If I had to guess, since their listed expenses are north of $300,000 on Guidestar and they have a whole separate category for paying prize winners (~$50,000). Under the expenses for the $300,000 it says "The rattle foundation published four issues of rattle magazine; four individual chapbooks; livestreamed 150 hours of literary programming and podcasts; and maintained the rattle.com website, which received over two million page views in 2021." And since on the technical side, none of that costs anywhere near $300,000, I would assume a good chunk of that is paying salaries of the editors Tim and Megan. On top of this, Tim often refers to his work as an editor as his job. And, well, I'm extra nosy and wouldn't put this in the article but nonprofits have to file paperwork every year. If you look at Rattle Foundation's 990, you can see that around $110,000 is going toward salaries. Plus they have pension plans. The foundation's total asset value is north of 7 mil. It's not...small. But also not near something like Poets & Writers which is valued 10 mil plus, maybe more?
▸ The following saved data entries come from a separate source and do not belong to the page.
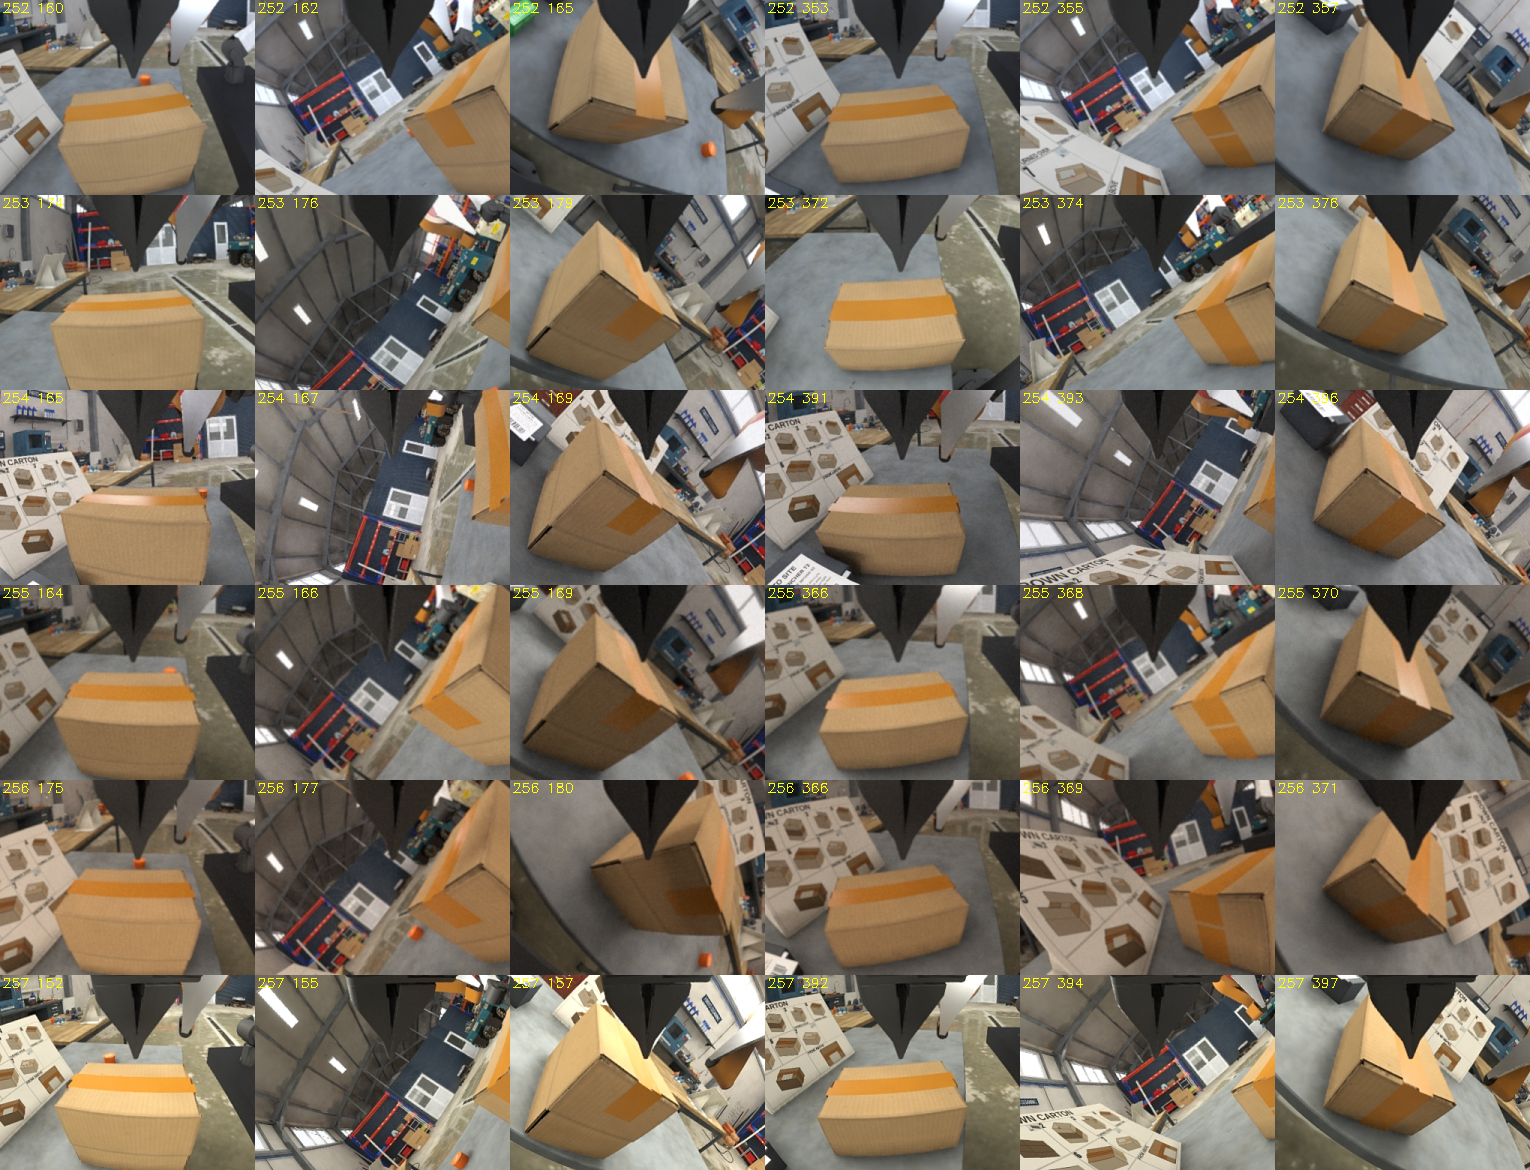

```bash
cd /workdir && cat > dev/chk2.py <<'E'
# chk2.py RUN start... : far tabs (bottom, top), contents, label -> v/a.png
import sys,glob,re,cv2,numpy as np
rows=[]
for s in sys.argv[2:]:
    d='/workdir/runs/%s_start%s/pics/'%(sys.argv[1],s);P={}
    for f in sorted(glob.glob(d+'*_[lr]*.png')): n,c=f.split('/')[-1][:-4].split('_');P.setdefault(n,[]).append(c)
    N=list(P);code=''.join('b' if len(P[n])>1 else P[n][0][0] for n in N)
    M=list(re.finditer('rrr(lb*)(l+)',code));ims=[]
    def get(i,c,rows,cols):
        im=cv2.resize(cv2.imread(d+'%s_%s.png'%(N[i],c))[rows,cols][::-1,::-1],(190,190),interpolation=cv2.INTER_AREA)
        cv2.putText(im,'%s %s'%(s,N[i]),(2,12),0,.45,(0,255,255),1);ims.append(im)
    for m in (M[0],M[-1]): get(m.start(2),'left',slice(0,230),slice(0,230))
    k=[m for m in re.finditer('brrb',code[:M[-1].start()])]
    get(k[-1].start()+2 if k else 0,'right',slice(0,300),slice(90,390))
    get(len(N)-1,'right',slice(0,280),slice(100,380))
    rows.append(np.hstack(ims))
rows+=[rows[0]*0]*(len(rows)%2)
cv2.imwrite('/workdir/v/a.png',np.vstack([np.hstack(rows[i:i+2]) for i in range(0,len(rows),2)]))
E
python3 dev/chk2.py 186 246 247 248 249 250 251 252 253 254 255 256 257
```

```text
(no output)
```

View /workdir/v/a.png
Just piggy backing on that last comment. A lot of the money that flows through the lit world tends to happen through nonprofits which get huge grants then disperse them to magazines (rather than teaching magazine how to get the grants themselves). I think it's problematic, but it is what it is. For example, CLMP got $150,000 in Pandemic aid money that they turned around and distributed to magazines (can't tell how much)? Who pay $125 membership fees? Idk. It's so hard to really pin all of this stuff down and it's all speculation especially since, if you want really detailed info about nonprofits, Guidestar charges $400 per month and I don't have that kind of money. Plus, I think a lot of these nonprofits are mostly well intentioned and do good things in other ways. Also the way America spends money on the literary arts is pretty fucked compared to a lot of other countries when you break it all down. Lots of money just gets funneled into the long-term players who play gate keeper with it.
Now that's a labour of love for the lit community if there ever was one. Well done, Benjamin.
Thank you. It was fascinating to research.
Agree with all your points. And again thanks for all the work and research put into this. I don't begrudge Tim and his colleague a decent salary and pension, well deserved and still modest in comparison to the business/tech or any other sector, likely. One comment re Submittable for journal subs or contests, the outlet doesn't get the full fee. Cleaver reports that they get $3.76 out of $5 fee. I don't know how Submittable structures their contracts, I think some journals pay a flat fee then cut per submission. You probably know more. One journal I admire for its transparency is Tahoma Review--they include their profit and loss statement on the website. You see line edits for each bit of revenue and expense, and they zero out. However, their budget is very, very modest in comparison to a Rattle. This sort of transparency by journals could address questions but might also raise others. Should all writers and publishers be required to have their income numbers made public?
Came for the info but stayed for the voice: “Having me tell you, ‘spend decades building a household brand with your loads of famous friends throughout a time period with 1% of the competition you have,’ would just be a dick move.”
This was cool to read, thanks! I hope when I finally get my “ButtStuff” themed litmag going, after befriending a prince or winning the lotto, you’ll submit!